UK public pension funds warm to responsible investment

Mandates could follow increasing number of strategic reviews on ESG issues.

UK public pension funds are ramping up their research into responsible investment suggesting that new mandate money could follow shortly.
The £4.2bn (€6bn) Merseyside Local Authority Pension Fund is recruiting a new information officer charged with looking at responsible investment in advance of a review later this month of its Statement of Investment Principles, under which it will outline any changes to its investment approach.
A spokesman at the fund said the strategic review would take into account its membership of the United Nations Principles for Responsible Investment (UNPRI), which commits the fund to consider the integration of environmental, social and governance (ESG) issues in investments.
Last week, the UK Local Authority Pension Fund Forum (LAPFF), an association of 44 public sector pension funds managing assets of £85bn, announced it had joined UNPRI and would start integrating ESG issues into allocation decisions. The LAPFF members will gather at a conference in Bournemouth later this month to hear presentations on topics including activist funds, corporate governance and responsible investment.Additionally, the £3.6bn London Pension Fund Authority (LPFA) has started to carry out annual meetings with its fund managers on ESG issues and is also considering changes to its investment strategy. In a recent report, the LPFA chairman Neil Newton, said: “We are also using our considerable influence to force the pace of change in the area of socially-responsible investments and will introduce pioneering changes in the next 12 months.”

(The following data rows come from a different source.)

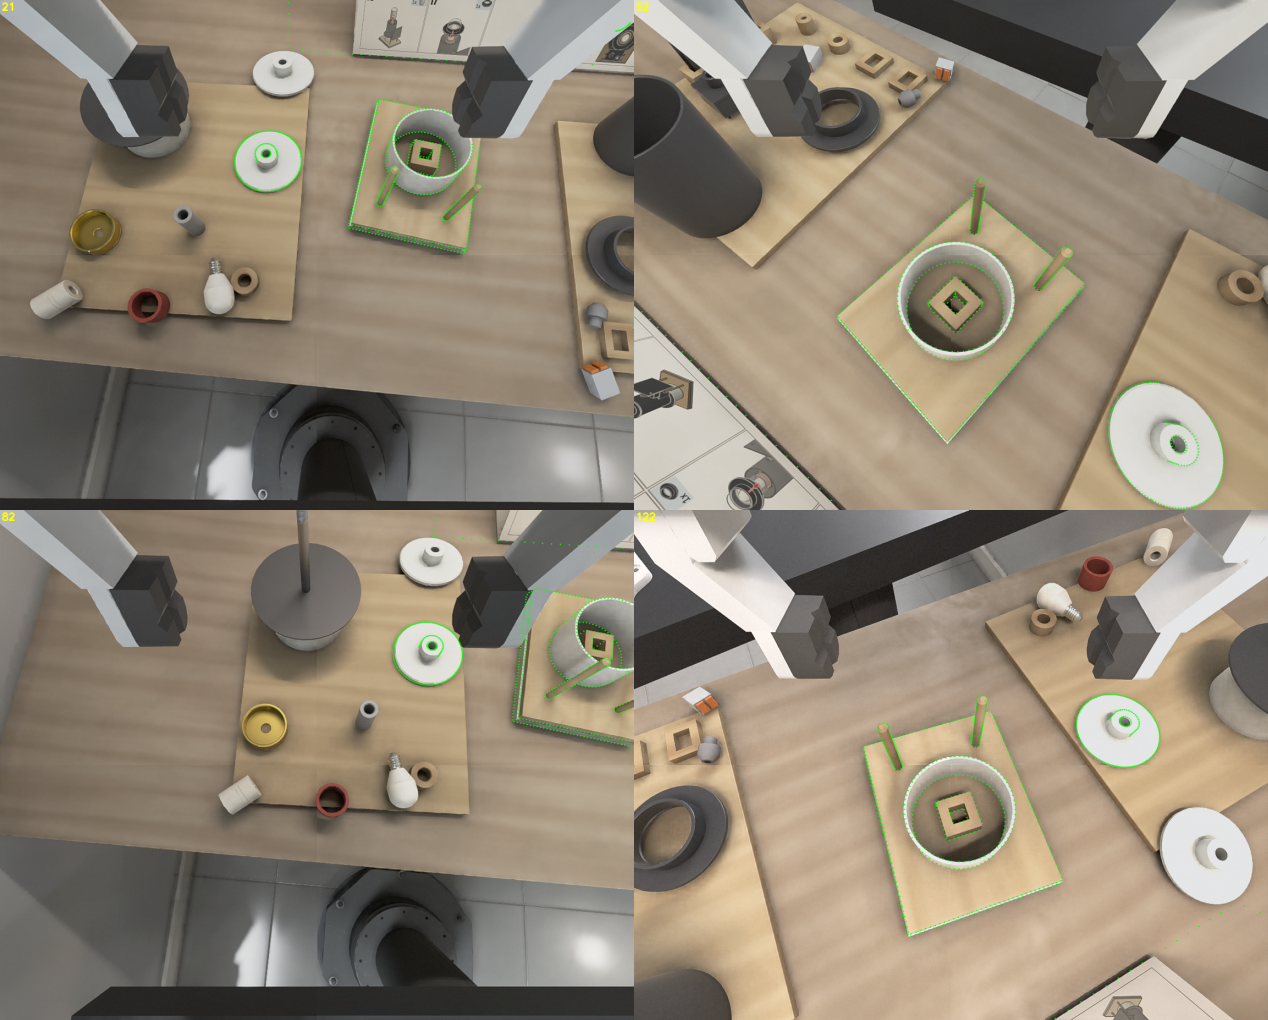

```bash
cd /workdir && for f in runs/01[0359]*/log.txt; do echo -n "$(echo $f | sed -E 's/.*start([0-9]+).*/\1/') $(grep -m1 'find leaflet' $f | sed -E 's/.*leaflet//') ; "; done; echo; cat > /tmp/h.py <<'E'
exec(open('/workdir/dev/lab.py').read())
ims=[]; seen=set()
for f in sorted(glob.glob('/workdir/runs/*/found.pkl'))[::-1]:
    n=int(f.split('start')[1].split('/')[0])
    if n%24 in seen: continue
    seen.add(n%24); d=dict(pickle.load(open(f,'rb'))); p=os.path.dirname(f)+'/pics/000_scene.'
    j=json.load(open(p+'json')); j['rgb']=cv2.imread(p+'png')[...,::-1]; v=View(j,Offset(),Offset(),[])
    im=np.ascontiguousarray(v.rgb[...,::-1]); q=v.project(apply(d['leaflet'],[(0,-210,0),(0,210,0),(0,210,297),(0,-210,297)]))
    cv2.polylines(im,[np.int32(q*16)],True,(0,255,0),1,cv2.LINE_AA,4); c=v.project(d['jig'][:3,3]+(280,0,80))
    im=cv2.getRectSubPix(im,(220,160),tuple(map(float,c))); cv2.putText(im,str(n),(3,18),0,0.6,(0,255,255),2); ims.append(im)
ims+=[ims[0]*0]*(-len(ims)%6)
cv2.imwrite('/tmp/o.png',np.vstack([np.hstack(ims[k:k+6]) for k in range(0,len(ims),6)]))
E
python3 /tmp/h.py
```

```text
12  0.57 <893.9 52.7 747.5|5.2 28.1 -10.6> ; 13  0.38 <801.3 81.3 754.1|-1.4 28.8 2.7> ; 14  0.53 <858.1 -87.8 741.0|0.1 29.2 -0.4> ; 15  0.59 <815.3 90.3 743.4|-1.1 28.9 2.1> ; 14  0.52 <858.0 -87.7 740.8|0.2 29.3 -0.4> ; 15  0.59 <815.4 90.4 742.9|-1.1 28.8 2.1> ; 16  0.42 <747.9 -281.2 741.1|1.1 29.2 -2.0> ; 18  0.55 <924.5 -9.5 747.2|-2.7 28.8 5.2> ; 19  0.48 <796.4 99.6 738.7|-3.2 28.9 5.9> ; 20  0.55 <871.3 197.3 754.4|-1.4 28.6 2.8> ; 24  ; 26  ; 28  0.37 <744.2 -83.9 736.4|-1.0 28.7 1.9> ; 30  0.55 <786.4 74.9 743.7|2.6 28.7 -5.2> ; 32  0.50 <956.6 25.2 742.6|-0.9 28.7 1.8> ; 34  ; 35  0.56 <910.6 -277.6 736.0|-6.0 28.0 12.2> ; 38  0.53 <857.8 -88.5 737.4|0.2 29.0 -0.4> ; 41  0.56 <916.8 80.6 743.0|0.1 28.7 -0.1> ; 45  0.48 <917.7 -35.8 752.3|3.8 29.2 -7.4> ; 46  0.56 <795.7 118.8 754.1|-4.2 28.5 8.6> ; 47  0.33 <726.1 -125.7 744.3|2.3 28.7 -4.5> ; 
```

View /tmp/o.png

The fund has had its investment portfolios assessed for their environmental impact by Trucost, the carbon emissions research company.
The increased activity bodes well for SRI asset managers selling funds in the UK, who are also awaiting the findings of a review by Paul Cox, a former fund manager at Kleinwort Benson and now lecturer in finance at the Xfi Centre for Finance and Investment at the University of Exeter, into costs and charges for SRI funds under the government’s planned personal pension accounts.
It is estimated the new personal pension accounts – scheduled to be fully operational by 2012 – could increase private pension savings by an estimated £4-£5bn per annum, of which a significant portion could be invested in SRI funds.